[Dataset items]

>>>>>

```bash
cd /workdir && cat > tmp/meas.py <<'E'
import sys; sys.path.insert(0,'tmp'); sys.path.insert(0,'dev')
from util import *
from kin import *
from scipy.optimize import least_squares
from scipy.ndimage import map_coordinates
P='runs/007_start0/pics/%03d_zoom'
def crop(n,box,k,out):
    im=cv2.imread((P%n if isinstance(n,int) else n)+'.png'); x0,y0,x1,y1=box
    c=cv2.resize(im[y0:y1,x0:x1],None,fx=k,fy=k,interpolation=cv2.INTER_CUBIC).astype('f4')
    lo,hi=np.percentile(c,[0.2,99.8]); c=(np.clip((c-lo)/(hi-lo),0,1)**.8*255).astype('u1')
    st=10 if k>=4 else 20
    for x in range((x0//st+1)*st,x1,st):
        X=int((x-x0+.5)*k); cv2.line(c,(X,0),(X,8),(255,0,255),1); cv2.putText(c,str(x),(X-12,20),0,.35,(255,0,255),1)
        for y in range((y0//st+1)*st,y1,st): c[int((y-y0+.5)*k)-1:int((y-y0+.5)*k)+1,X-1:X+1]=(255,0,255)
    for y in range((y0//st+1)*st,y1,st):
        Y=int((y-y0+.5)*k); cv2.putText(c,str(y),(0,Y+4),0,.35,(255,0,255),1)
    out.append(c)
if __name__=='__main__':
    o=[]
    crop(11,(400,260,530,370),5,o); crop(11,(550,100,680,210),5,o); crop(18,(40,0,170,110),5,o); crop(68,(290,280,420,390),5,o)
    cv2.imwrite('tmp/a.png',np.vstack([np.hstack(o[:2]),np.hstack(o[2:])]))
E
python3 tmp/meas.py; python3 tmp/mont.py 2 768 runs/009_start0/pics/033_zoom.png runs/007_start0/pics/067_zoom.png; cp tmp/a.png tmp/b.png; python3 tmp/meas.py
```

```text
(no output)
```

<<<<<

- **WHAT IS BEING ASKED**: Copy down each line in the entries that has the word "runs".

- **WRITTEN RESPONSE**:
P='runs/007_start0/pics/%03d_zoom'
python3 tmp/meas.py; python3 tmp/mont.py 2 768 runs/009_start0/pics/033_zoom.png runs/007_start0/pics/067_zoom.png; cp tmp/a.png tmp/b.png; python3 tmp/meas.py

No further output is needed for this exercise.